Tuesday, July 28, 2009

Iron In Diabetic Wounds


"Heal small cuts 10 days faster"

Deferoxamine could help diabetics heal wounds
28. July 2009 02:08

A drug used to remove iron from the body could help
doctors fight one of diabetes' cruelest complications:
poor wound healing, which can lead to amputation of
patients' toes, feet and even legs.
The drug, deferoxamine, helped diabetic mice heal small
cuts 10 days faster than those who did not receive treatment,
according to researchers from Stanford University School
of Medicine and the Albert Einstein College of Medicine.
The team is now working to arrange human trials for deferoxamine.
If the results translate, it could help doctors combat such
diabetic complications as foot ulcers, an "unmet medical need
of gigantic proportions," said Geoffrey Gurtner, MD, professor
of surgery and senior author on the paper to be published
Monday, July 27, in the Proceedings of the National Academy
of Science.

"As soon as some more studies are done on its efficacy,
it's not going to be difficult to get clinicians to pick
[deferoxamine] up," said Richard Clark, MD, a biomedical
engineer at Stony Brook University of New York who
researches treatments for wound healing and was not
involved in the study. "It's quite a significant work."

Blisters, cuts or pressure sores on diabetic patients'
lower limbs often heal slowly or not at all, putting
patients at risk for infection and amputation.
Internal injuries are an issue, as well: More than 40 percent
of patients hospitalized for heart attacks have clinical
diabetes, and they are less likely to recover fully than
their non-diabetic counterparts.
The reason, say researchers, is that diabetic tissue fails
to reconnect oxygen-deprived areas to the bloodstream with
new vessels.
What they didn't know was why the vessels don't form.

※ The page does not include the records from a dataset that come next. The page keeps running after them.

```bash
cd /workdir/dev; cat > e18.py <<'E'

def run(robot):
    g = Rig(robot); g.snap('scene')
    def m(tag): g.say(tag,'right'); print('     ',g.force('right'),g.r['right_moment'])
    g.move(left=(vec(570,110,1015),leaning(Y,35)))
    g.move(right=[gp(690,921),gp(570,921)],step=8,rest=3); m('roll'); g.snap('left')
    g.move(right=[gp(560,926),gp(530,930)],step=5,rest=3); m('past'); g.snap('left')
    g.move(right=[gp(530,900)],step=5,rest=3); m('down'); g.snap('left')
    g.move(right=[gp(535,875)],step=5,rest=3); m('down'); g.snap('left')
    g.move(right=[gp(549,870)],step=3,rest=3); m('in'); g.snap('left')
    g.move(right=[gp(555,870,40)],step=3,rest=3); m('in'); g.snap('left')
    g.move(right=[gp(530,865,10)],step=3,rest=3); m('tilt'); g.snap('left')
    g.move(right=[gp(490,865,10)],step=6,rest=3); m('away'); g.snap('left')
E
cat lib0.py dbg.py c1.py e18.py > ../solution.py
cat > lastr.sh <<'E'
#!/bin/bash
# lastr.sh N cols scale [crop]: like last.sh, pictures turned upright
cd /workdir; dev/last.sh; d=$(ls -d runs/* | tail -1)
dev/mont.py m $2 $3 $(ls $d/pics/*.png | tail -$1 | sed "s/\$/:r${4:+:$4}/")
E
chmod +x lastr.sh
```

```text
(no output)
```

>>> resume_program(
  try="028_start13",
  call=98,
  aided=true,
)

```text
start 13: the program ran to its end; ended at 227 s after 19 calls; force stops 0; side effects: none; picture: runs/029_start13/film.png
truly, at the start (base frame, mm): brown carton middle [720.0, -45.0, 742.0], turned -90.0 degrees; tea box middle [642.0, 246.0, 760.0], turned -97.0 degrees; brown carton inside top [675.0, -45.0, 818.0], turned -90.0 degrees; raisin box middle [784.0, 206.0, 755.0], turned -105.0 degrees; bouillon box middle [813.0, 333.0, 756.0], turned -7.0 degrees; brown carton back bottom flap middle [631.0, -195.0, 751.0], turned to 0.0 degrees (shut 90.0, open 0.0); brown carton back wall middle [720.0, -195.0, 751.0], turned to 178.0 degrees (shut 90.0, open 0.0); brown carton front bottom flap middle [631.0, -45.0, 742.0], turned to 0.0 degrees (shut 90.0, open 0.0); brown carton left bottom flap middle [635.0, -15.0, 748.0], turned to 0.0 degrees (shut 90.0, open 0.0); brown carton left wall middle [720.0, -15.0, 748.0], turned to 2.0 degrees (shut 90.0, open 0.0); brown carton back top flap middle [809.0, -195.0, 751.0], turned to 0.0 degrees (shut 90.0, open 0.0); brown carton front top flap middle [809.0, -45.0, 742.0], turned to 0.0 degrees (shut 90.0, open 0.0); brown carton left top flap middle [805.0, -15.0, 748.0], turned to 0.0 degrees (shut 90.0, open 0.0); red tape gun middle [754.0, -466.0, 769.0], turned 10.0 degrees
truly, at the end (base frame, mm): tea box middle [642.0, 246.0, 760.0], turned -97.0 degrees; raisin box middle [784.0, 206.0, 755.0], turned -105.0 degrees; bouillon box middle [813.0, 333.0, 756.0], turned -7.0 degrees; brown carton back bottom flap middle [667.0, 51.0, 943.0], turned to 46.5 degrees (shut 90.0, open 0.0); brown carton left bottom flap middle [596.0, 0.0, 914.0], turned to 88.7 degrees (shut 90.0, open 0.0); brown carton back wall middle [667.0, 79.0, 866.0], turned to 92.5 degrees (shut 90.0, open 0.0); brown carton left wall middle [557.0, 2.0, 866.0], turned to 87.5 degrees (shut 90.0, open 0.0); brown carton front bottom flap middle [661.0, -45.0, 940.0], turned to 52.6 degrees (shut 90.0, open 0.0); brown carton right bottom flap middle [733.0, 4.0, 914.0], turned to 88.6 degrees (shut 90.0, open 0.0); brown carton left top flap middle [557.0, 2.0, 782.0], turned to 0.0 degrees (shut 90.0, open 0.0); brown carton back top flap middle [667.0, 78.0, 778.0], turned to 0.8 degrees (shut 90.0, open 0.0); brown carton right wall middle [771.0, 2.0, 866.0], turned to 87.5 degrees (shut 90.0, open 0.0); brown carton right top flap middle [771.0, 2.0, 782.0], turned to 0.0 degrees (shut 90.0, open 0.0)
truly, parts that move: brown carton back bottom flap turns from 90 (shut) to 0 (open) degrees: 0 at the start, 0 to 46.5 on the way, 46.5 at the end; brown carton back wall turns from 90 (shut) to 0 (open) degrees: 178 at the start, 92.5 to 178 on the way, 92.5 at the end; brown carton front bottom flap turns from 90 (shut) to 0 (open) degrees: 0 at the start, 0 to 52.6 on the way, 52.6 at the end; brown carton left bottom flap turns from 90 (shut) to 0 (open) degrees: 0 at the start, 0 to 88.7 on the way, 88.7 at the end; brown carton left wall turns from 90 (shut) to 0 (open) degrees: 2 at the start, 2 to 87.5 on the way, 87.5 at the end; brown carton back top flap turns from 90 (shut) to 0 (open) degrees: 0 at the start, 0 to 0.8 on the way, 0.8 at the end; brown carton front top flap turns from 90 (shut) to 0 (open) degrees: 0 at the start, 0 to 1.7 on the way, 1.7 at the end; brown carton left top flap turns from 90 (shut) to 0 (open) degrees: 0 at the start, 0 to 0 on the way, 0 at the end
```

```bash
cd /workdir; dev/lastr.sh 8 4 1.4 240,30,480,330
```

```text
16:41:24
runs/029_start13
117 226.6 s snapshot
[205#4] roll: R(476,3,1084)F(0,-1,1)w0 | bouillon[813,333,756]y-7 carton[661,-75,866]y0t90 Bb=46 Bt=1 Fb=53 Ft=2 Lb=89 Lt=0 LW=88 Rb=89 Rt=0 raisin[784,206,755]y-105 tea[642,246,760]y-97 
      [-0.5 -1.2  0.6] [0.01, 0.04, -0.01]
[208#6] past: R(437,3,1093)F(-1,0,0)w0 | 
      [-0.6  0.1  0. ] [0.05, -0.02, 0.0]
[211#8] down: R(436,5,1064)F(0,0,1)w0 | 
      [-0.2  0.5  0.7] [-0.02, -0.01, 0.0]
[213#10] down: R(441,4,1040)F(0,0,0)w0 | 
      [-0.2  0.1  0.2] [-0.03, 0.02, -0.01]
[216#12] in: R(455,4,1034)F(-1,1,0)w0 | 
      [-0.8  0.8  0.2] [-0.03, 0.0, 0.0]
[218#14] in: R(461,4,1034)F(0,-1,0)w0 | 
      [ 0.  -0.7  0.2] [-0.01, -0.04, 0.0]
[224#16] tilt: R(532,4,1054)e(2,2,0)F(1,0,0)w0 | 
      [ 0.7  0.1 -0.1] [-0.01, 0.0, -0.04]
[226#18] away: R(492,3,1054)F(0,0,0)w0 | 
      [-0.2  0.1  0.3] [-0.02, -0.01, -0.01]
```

Now, Gurtner and colleagues say the culprit is a transcription
factor that can't thrive in the high-sugar environment of
diabetic tissue.
Their potential treatment, deferoxamine, is already Food and
Drug Administration-approved for the management of chronic
iron-overload disorders.

To tease out a treatment, the researchers first focused on
the mechanisms of healing.
They isolated fibroblasts, the cells that secrete fibers to
heal wounds and bind cells together in an extracellular
matrix.
Normally, such fibroblasts ramp up production of a protein
called vascular endothelial growth factor in response to
low oxygen.
This factor prompts the formation of new blood vessels.
In diabetic cells, however, growth factor production
remained flat.

Previous studies suggested that high glucose-a symptom
of diabetes-might be to blame.
To investigate, the researchers grew healthy fibroblasts
in low or high glucose environments for four weeks,
mimicking healthy and diabetic tissue.
They then exposed the cells to low oxygen.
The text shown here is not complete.